Theatre Review by Howard Miller - March 9, 2022


Amelia Workman and Talene Monahon
Photo by Valerie Terranova
Who is Jane Anger? History tells us she was the English author of a pamphlet published in 1589 titled "Protection for Women," considered to be an early feminist text that took on male supremacy and misogyny. Little else is known about the author, and there has been much speculation as to whether "Jane Anger" is the writer's actual name, or even if "Jane" might have been a male writing under cover of a pseudonym. All of this is grist for scholars, as well as for playwright Talene Monahon, whose Jane Anger, a well-acted if uneven mix of lowbrow comedy and highbrow ideas, is now on view at the New Ohio Theater.

In the play, Jane (Amelia Workman) is, indeed, a woman. She is, in fact, a former prostitute, now a self-described "Cunning Woman," a practitioner of the magic and healing arts, which comes in handy when you are living in the midst of a resurgence of the plague. She is in London to check in on her former lover, one William Shakespeare (Michael Urie), who is ensconced in his rooms on lockdown and stuck in the throes of writer's block. Also on hand is Francis (Ryan Spahn), a self-identified "youth of 16" (not likely!) who has wormed his way into Shakespeare's service.

To Shakespeare's great good fortune, Jane, who we are told was the inspiration for the bard's "dark lady" sonnets, shows up just in time to unblock the playwright sexually. And Francis just happens to be walking around with a copy of a play written by Thomas Kyd, a little something called The True Chronicle of King Leir and His Three Daughters. So, at least one of the trio is quite pleased with the way things are going.

As it turns out, both Francis and Jane do want something in exchange. Francis's goal is rather easier to meet. He just wants a job as an actor in Shakespeare's company. But for Jane, who is a far more cunning woman than she lets on, the stakes are rather higher. She wants Shakespeare to sign a letter that will allow her pamphlet to be published. Nothing important, she tells him, "just women stuff. Tips for hair curling and mutton preparation."

But promises made by prominent and self-important men are rather easier to be collected than they are to cash in, and over time, in the midst of a great deal of silly inanity, puns, burlesque turns, and the like, we begin to understand that Shakespeare is both "a great writer and a bad man."
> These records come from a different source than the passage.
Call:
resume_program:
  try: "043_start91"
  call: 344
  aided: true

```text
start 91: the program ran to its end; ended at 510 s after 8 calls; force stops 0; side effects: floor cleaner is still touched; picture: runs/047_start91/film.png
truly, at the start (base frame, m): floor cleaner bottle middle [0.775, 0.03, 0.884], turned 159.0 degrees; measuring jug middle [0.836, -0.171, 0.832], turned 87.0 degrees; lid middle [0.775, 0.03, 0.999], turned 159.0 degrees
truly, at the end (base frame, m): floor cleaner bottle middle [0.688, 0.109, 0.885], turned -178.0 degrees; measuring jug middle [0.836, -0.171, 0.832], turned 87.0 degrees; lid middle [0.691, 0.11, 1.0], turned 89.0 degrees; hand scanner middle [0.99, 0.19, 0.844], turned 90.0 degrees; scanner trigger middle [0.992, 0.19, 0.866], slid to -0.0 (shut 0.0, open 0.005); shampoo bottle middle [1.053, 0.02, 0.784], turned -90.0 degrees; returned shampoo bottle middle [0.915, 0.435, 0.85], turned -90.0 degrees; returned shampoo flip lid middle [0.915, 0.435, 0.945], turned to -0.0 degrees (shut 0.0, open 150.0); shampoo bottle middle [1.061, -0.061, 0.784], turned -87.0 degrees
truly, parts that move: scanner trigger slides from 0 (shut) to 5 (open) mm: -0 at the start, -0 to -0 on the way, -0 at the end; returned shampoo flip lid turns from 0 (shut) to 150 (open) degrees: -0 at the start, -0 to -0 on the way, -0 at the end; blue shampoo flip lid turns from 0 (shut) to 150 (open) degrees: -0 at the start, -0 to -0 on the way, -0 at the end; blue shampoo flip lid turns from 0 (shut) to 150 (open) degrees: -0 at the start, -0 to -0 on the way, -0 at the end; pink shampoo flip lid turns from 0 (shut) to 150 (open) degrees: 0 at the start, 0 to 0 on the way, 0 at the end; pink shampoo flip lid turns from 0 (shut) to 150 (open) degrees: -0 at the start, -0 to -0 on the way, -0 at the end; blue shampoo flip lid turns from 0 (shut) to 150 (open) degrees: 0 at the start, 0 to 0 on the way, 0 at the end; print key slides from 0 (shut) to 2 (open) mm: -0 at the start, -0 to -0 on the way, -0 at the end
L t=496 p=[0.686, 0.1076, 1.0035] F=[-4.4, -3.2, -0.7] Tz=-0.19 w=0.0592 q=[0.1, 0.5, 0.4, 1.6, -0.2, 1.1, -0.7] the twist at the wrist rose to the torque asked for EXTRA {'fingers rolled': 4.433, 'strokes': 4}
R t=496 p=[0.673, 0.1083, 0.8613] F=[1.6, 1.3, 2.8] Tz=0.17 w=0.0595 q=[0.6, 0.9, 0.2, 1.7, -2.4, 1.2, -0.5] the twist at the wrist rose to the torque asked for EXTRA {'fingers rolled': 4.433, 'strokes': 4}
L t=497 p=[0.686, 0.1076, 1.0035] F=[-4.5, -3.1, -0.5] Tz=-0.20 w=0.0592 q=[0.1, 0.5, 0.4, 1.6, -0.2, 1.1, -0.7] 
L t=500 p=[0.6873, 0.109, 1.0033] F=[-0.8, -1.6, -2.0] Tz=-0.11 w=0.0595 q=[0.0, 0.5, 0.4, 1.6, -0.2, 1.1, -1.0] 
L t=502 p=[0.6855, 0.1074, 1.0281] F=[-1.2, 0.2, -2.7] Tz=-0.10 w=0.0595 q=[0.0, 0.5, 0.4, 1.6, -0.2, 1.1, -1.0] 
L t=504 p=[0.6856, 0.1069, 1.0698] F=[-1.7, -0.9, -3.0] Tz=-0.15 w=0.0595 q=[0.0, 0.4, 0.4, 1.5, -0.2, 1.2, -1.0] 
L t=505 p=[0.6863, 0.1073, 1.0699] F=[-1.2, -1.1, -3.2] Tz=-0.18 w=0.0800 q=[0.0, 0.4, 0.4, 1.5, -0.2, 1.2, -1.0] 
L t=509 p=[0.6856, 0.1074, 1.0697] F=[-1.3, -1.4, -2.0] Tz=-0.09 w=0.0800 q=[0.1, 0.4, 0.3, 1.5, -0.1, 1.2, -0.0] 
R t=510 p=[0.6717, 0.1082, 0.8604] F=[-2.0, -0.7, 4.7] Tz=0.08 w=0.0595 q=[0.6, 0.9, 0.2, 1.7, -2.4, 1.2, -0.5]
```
This observation comes from the play's fourth character, Shakespeare's long-neglected wife Anne Hathaway (performed by the playwright, Talene Monahon), who has come to seek out her husband on the anniversary of the death of their son, Hamnet. With Anne's arrival, the play starts to take a slow turn away from buffoonery, albeit with a side trip into some Jacobean bloodshed. During the play's last section, when the two women are alone on stage, the conversation takes a more serious turn into the true contents of Jane's pamphlet, especially with respect to the maltreatment of women. If we haven't fully grasped it before, we will certainly rethink, as Jane and Anne have, of Shakespeare's frequent and offensively condescending tone, even when it is done in a seemingly joking way.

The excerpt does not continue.